Wetboek-online maakt gebruik van cookies. sluiten
bladeren
zoeken

Jurisprudentie

AZ6728

Datum uitspraak2007-01-12
Datum gepubliceerd2007-01-23
RechtsgebiedSociale zekerheid
Soort ProcedureHoger beroep
Instantie naamCentrale Raad van Beroep
Zaaknummers06/2037 WSF
Statusgepubliceerd


Indicatie

Overschrijding inkomensgrens. Vordering wegens meerinkomen. OV-boete.


Uitspraak

06/2037 WSF Centrale Raad van Beroep Enkelvoudige kamer U I T S P R A A K op het hoger beroep van: [appellante] (hierna: appellante), tegen de uitspraak van de rechtbank Amsterdam van 6 maart 2006, 05/2464 (hierna: aangevallen uitspraak), in het geding tussen: appellante en de hoofddirectie van de Informatie Beheer Groep (hierna: IB-Groep) Datum uitspraak: 12 januari 2007 I. PROCESVERLOOP Appellante heeft hoger beroep ingesteld tegen de aangevallen uitspraak. De IB-Groep heeft een verweerschrift ingediend. Het onderzoek ter zitting heeft plaatsgevonden op 1 december 2006. Appellante is niet verschenen. De IB-Groep was vertegenwoordigd door mr.
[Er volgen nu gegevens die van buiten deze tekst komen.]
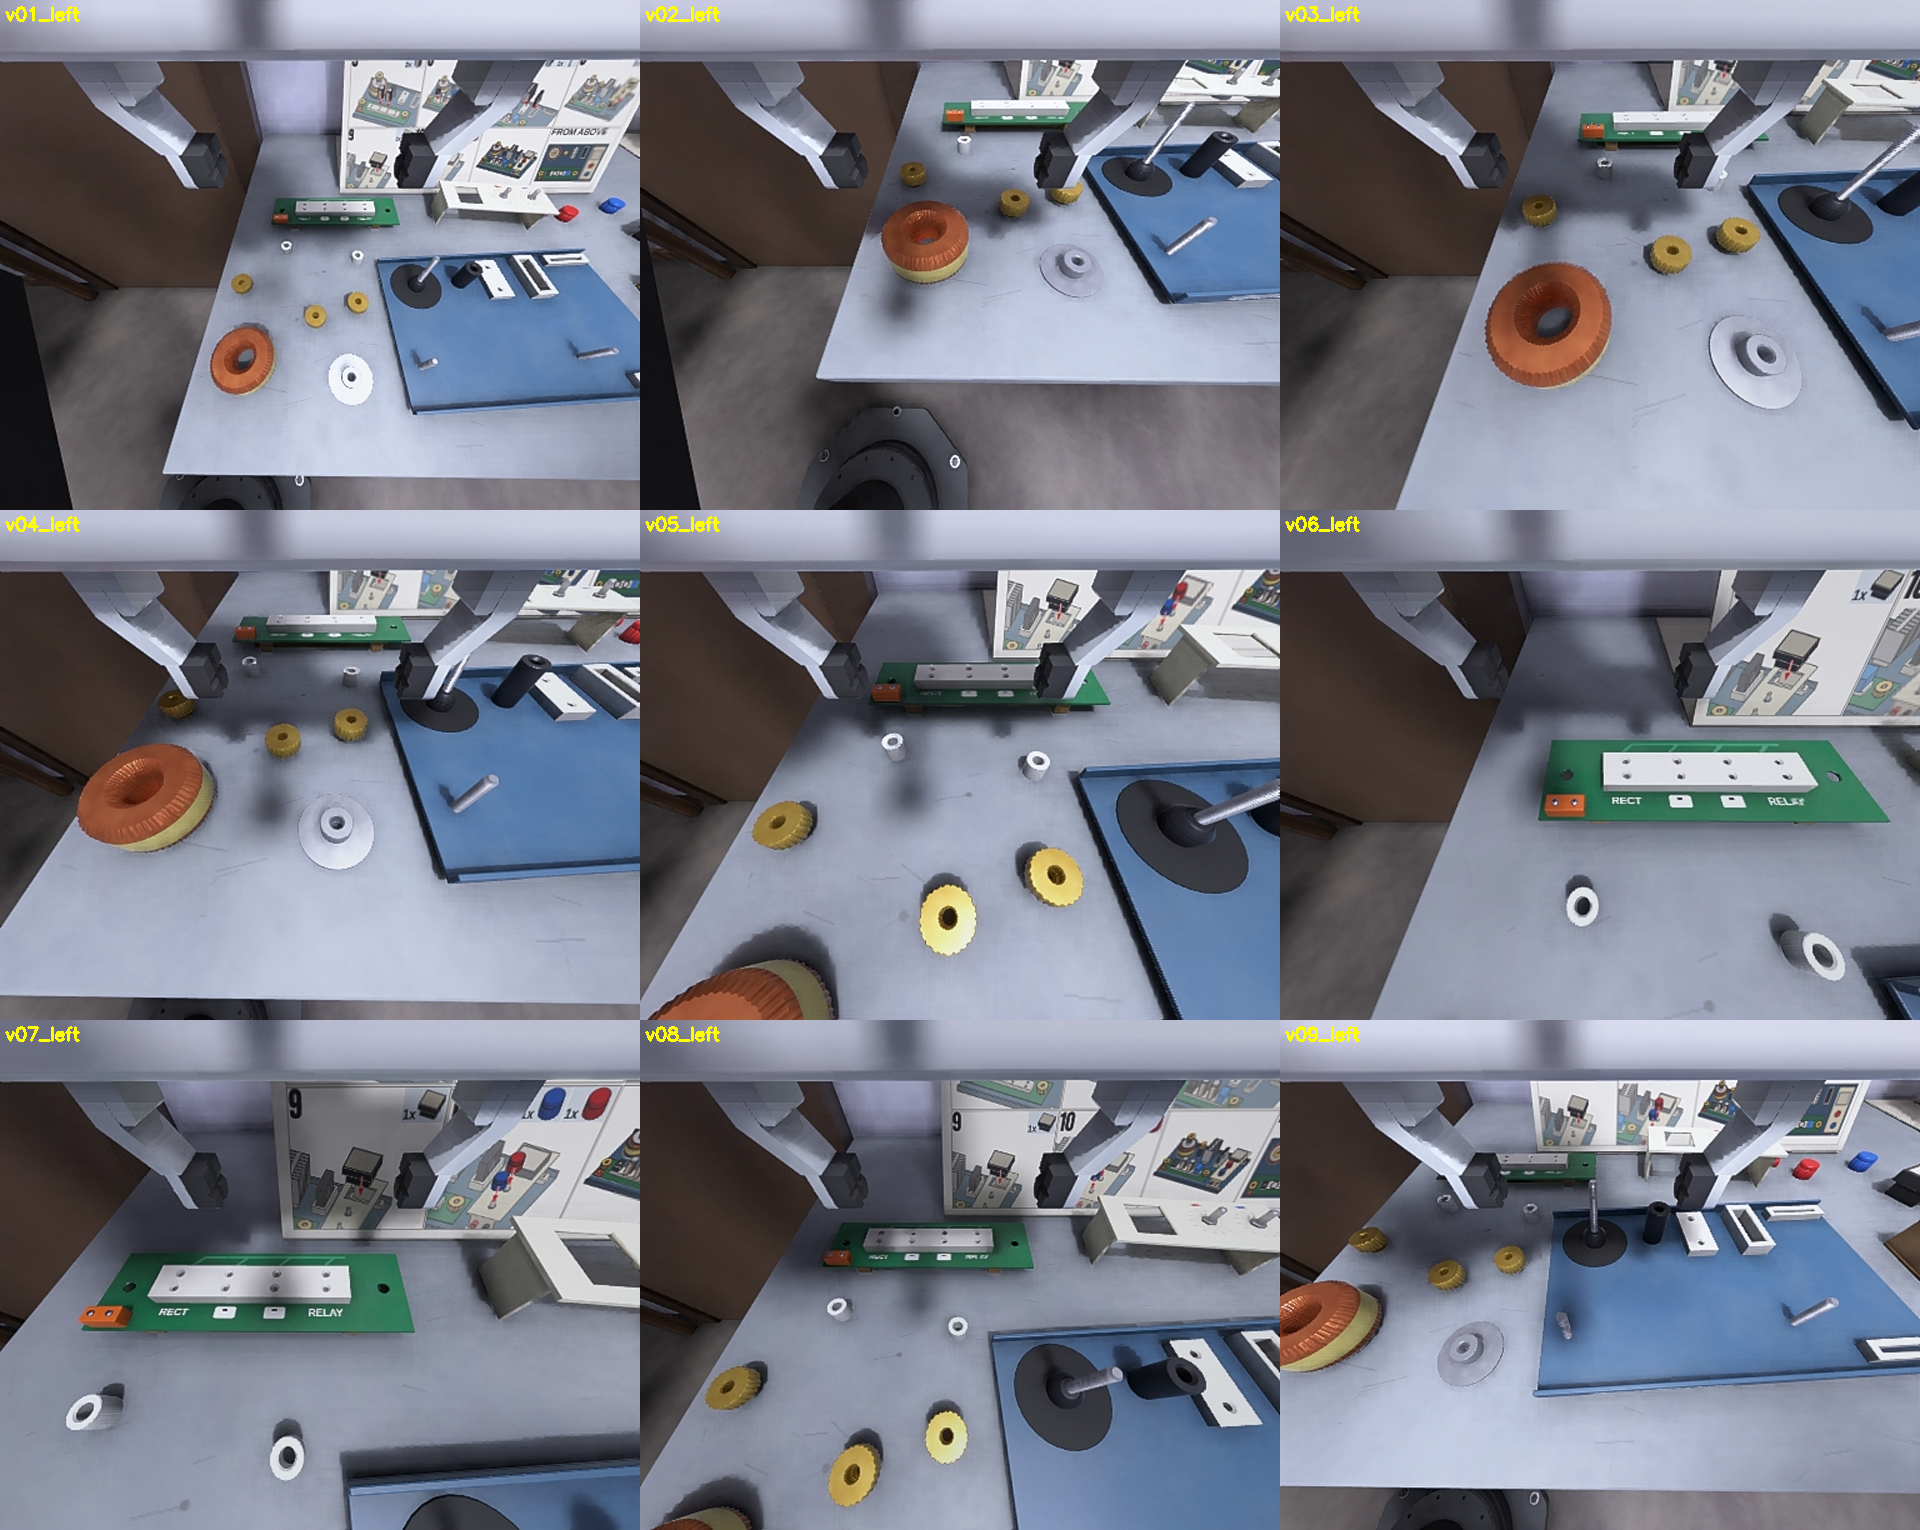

M. van der Toorn. II. OVERWEGINGEN Bij besluit van 7 juli 2005 heeft de IB-Groep, wegens overschrijding van de inkomensgrens in het jaar 2002, aan appellante een vordering wegens meerinkomen en een zogeheten OV-boete over de maanden januari tot en met december 2002 opgelegd. Bij besluit van 29 september 2005 heeft de IB-Groep het bezwaarschrift van appellante tegen het besluit van 7 juli 2005 ongegrond verklaard. De rechtbank heeft het beroep van appellante tegen het besluit van 29 september 2005 bij de aangevallen uitspraak ongegrond verklaard. Appellante heeft in hoger beroep aangevoerd dat haar omstreeks juli 2001 door een medewerker van een regiokantoor van de IB-Groep is meegedeeld dat zij 20.000 gulden mocht bijverdienen met behoud van studiefinanciering en dat haar toen niet is gezegd dat zij bij overschrijding van de bijverdiengrens een OV-boete zou moeten betalen. Zij stelt dat zij aldus verkeerd en onvolledig is voorgelicht. Deze grief treft geen doel. Appellante heeft in het jaar 2002 (bruto) bijna 20.000 euro verdiend, veel meer dus dan 20.000 gulden. Zij heeft geenszins aannemelijk gemaakt dat zij door een medewerker van de IB-Groep onjuist is geïnformeerd. Uit het vorenstaande vloeit voort dat de aangevallen uitspraak voor bevestiging in aanmerking komt. Er zijn geen termen aanwezig voor vergoeding van proceskosten. III. BESLISSING De Centrale Raad van Beroep; Recht doende: Bevestigt de aangevallen uitspraak. Deze uitspraak is gedaan door J. Janssen. De beslissing is, in tegenwoordigheid van M.H.A. Uri als griffier, uitgesproken in het openbaar op 12 januari 2007. (get.) J. Janssen. (get.) M.H.A. Uri.